Handsome styling; cushy seats; innovative CVT technology; easy to use and affordable navigation radio
Vague power steering; engine-induced torque steer; tight rear-seat headroom
The 2014 Nissan Altima is fitted with NissanConnect Apps, an infotainment upgrade that allows apps-driven content from an iPhone or Android smartphone. Once paired, owners will be able to connect with such popular apps as Facebook, iHeartRadio, Pandora (Android only) and Online Search powered by Google (requires navigation). Hands-free text messaging is also included.
Loading the Altima with options quickly runs the price of the V6 version into the low $30,000s, which should scare away family drivers. At that price, Nissan's own Maxima might be the better choice. The responsible family shopper can choose the 2.5 SV trim level for $25,000 and get goodies such as remote start, Pandora radio integration and hands-free text reading with 17-in aluminum wheels and a backup camera, all in a car rated at 38 mpg on the highway.
The 2014 Nissan Altima comes in four trims with two engine choices. The 2.5-liter 4-cylinder cars come in base, S, SV and SL, while the V6 powered 3.5-liter comes in S, SV and SL.
The base 2.5 ($22,670) includes 16-inch steel wheels with covers, 6-way manual drivers seat, power windows, locks and mirrors, 4-speaker AM/FM/CD stereo, Nissan Intelligent Key keyless entry and push-button start, remote trunk and front window control via key fob, Bluetooth and steering wheel audio controls.
The 2.5 S ($23,190) adds a 6-way power driver's seat, cruise control and a 6-speaker audio upgrade.
The 2.5 SV ($24,990) brings 16-in alloy wheels, 9-speaker Bose audio with color display, USB and iPod integration, SiriusXM satellite radio, text message assistant, NissanConnect Apps, rearview monitor, dual-zone automatic climate control, rear-seat heat/cooling vents and remote start.
The 2.5 SL ($28,570) includes a heated steering wheel, fog lights, integrated mirror turn signals, leather seating, LED taillights, 8-way power driver's seat with power lumbar, heated front seats, heated folding side mirrors and auto up/down front passenger window.
The 3.5 S ($26,970) has much of the 2.5 S equipment plus the V6 engine and 18-in wheels.
The 3.5 SV ($29,170) is similarly equipped as the 2.5 SV and adds V6, a power moonroof and 18-in wheels.
The 3.5 SL ($31,470) adds a power moonroof over the 2.5 SL.
There are six option packages, varying by trim. More notable is the Convenience Package on the 2.5 SV, which adds a power moonroof, rear A/C vents, fog lamps, integrated side mirror turn signals, HomeLink and more. The Technology Package (SV and SL) adds navigation radio with 7-in screen, Blind Spot Warning, Moving Obstacle Detection, Lane Departure and Online Search powered by Google.
|Basic||3 Years/36,000 Miles|
|Drivetrain||5 Years/60,000 Miles|
|Corrosion||5 Years/Unlimited Miles|
Chevrolet Malibu -- The Malibu is a smaller, tauter 4-cylinder-only car.
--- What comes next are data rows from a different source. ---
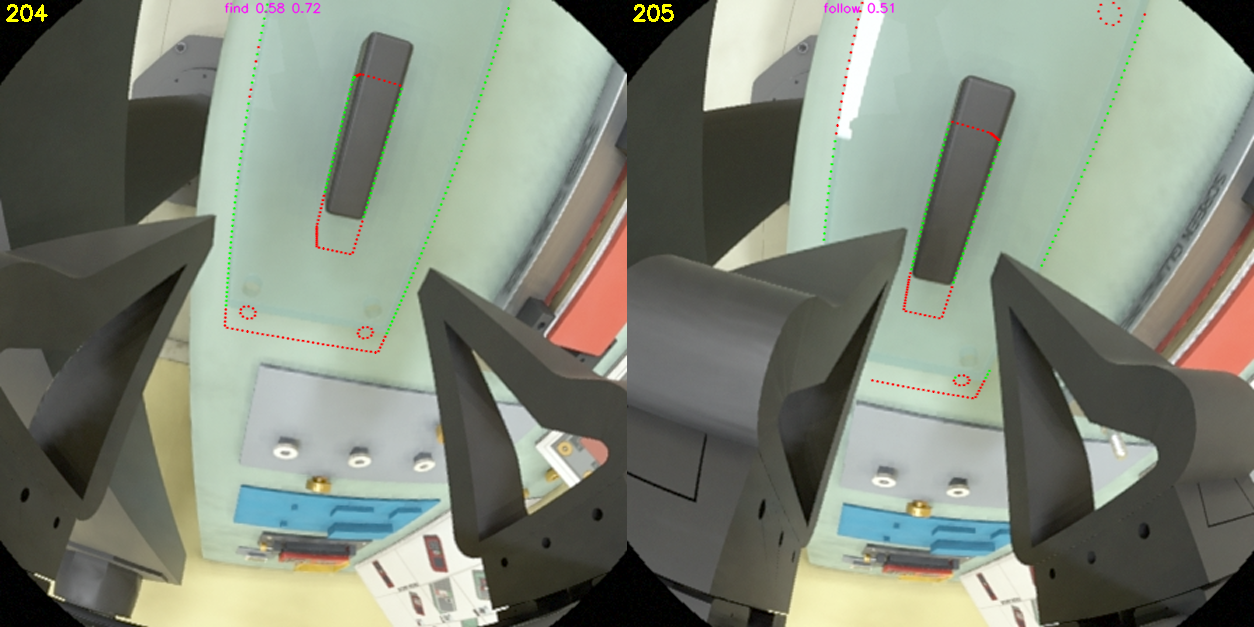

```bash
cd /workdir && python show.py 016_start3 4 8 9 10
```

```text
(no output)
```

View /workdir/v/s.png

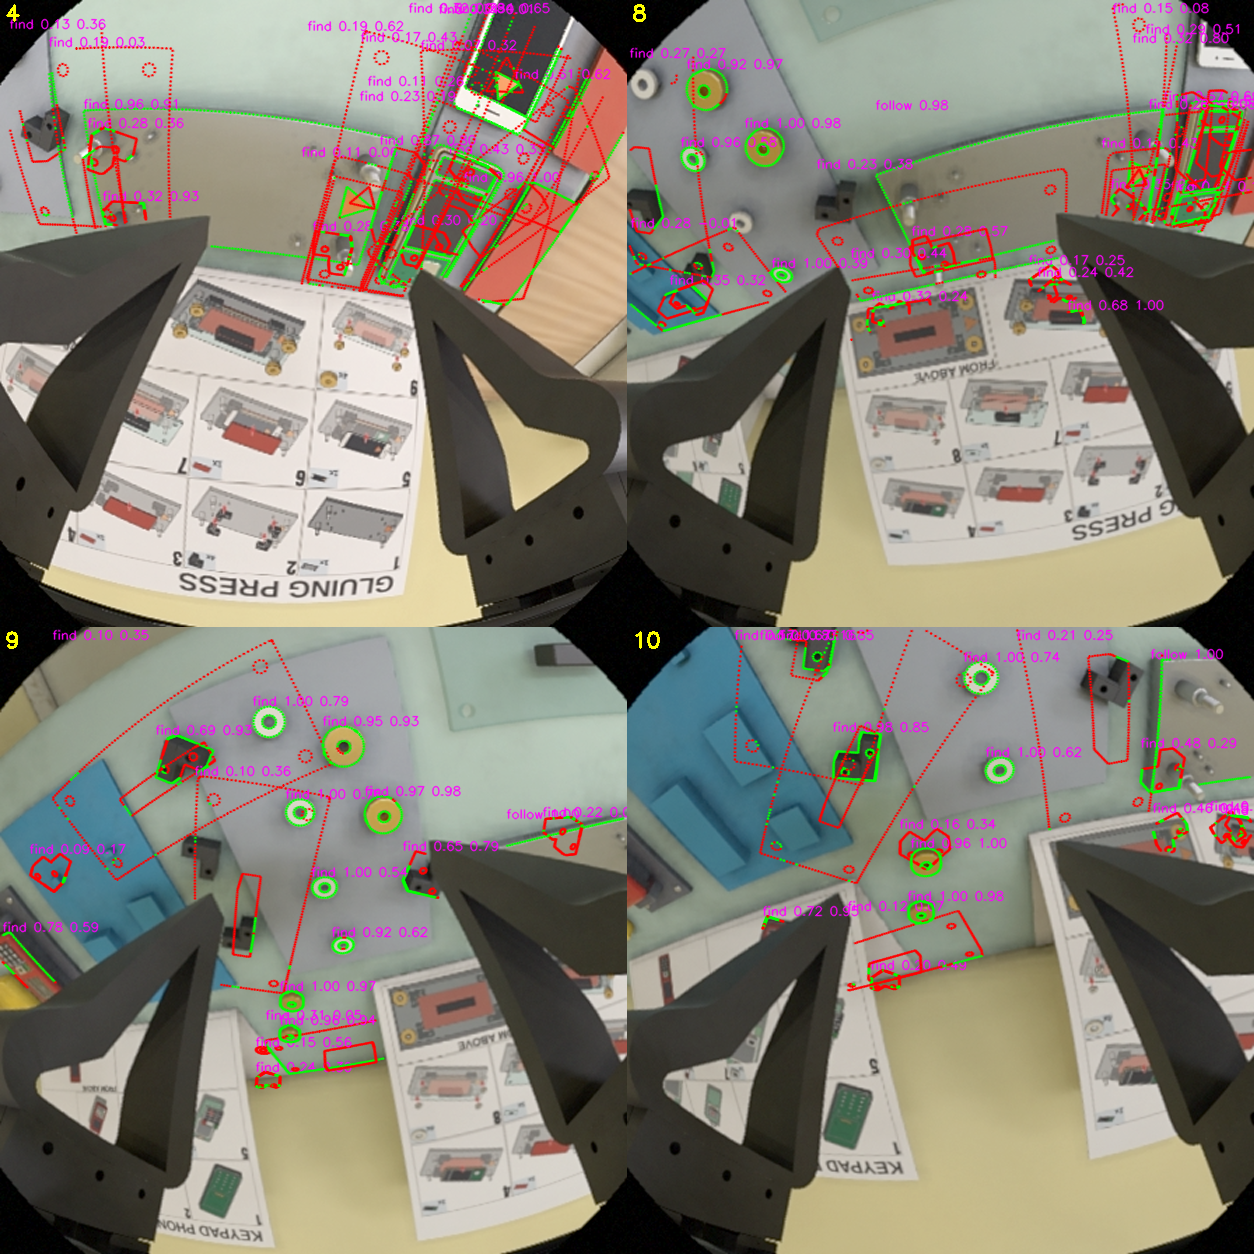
Ford Fusion -- The Fusion combines winning style with a huge variety of power sources, including a standard 4-cylinder, a turbo, a hybrid electric and a plug-in hybrid.
Honda Accord -- The old standby is still solid, efficient and responsive, though the styling has become stale.
Hyundai Sonata -- The exciting-looking Sonata isn't that exciting to drive, but it is a great car, delivering the combination of price, efficiency and quality that built the Toyota Camry's reputation.